The list will get longer with the company's upcoming release of TooDrunk.com and TooSober.com. In the meantime, Marshall Hays is promoting his dating sites and expertise around Dallas and as a co-host of DFWDating, a weekly radio show aired on KYNG-FM (105.3).

Of course, all of this dating and entertainment activity can't keep Hays and his team from their day job - developing Web sites for their clients.

"I don't know anything but doing 600 things at once," Hays said. But it's that diversity that keeps him and his team excited about work.

Where creating sites like VirtualKiss.com serves as a creative outlet, doing work for outside clients pays the bills. It's because of customers like Digital Convergence Corp., AT&T Corp., Infomart and Fujitsu ICL Systems Inc. that Hays and his six-member staff are able to get paid for having fun.

In fact, because the company is busy with client work, the entertainment sites have been developed to practically run by themselves, Hays said.

"We have to make the back-end interfaces very user-friendly," he said.

Of course, it can be difficult to sell to clients based on work done for an entertainment site aimed at teen-age girls, especially when the potential client is in a more traditional industry.

"When I go meet clients, I tell them how we can do promotional and back-end database stuff and I show them VirtualKiss.com. And a lot of these old guys say, 'That's nice, but we're not selling kisses to little girls,' " Hays said. But once he demonstrates the features of the site's database, those clients tend to see things differently.

Due to plummeting ad sales in the Internet sector, Hays said he's seen a 90 percent drop in advertising sales for his entertainment sites. However, the demand for Web development continues to remain strong.

Marshall Hays founded the company in 1996 upon graduation from Southern Methodist University with his master's degree in business administration.

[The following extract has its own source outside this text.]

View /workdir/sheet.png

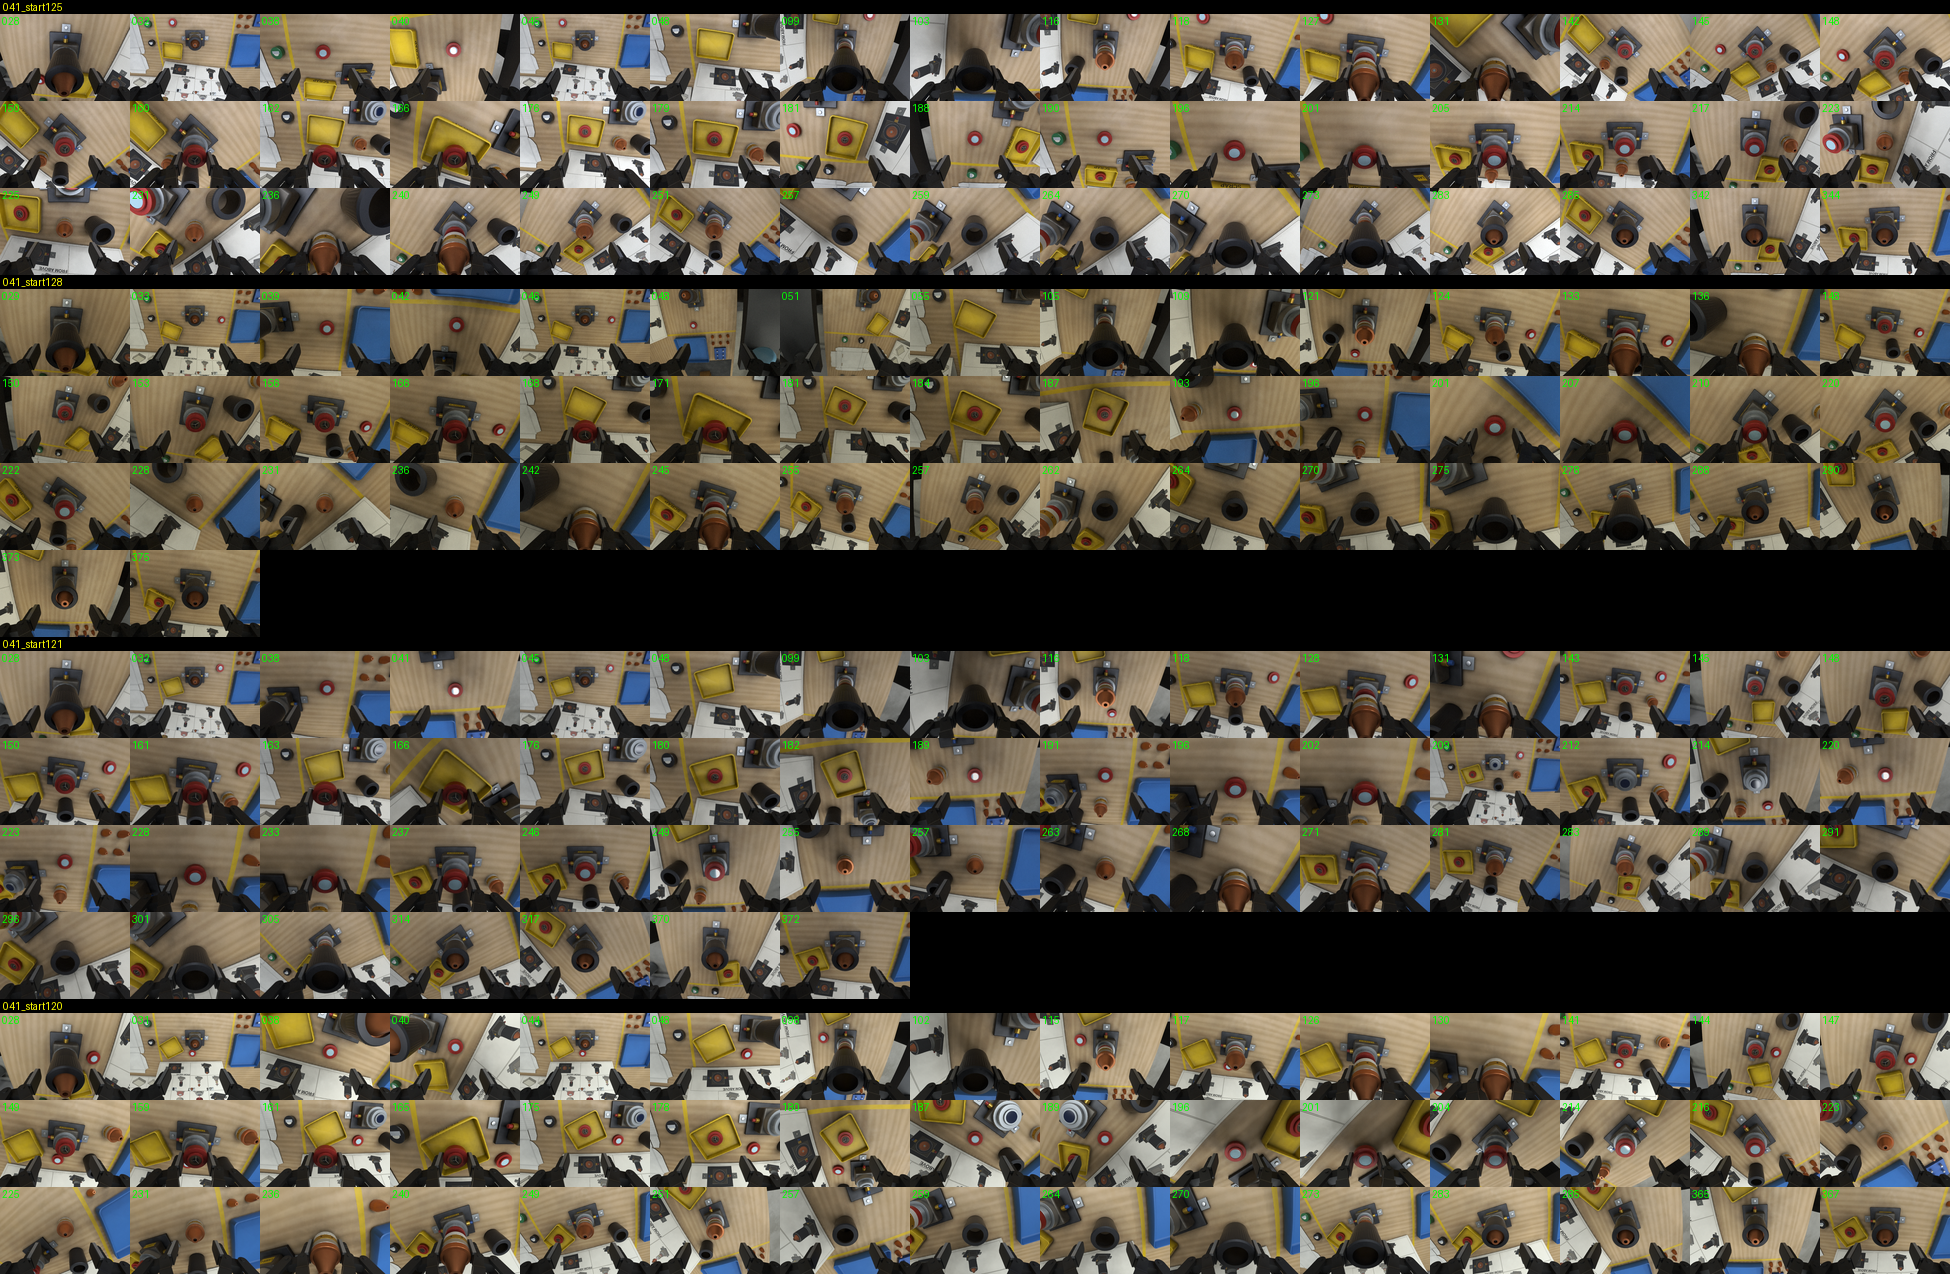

His plan wasn't to go out and start a business; in fact, he wanted to wait a couple years until he had some corporate experience under his belt.

But with the Internet economy just taking off, Hays couldn't refuse the opportunity. With the help of his friend Clark Allen, he started up the Web development and marketing firm.

It was the firm's site, VirtualKiss that attracted the third co-founder Joe Hanish, who received an "e-kiss" from his girlfriend.

"I wrote them and told them I thought it was a cool idea, but it could be made better," said Hanish, who has been programming computers since he was 14. At the time, Hanish was working at an Internet company in New Jersey and was looking for something "more positive" to do.

Hanish moved to Dallas and the rest is history.

Hays doesn't dismiss the incredible competition within the Web development industry, but the variety of firms narrows the market a bit.

"You can get business cards that cost $14 or that cost $2,000," he said.

The same applies to Web development. Just because someone can design a Web site doesn't put him or her in the same category.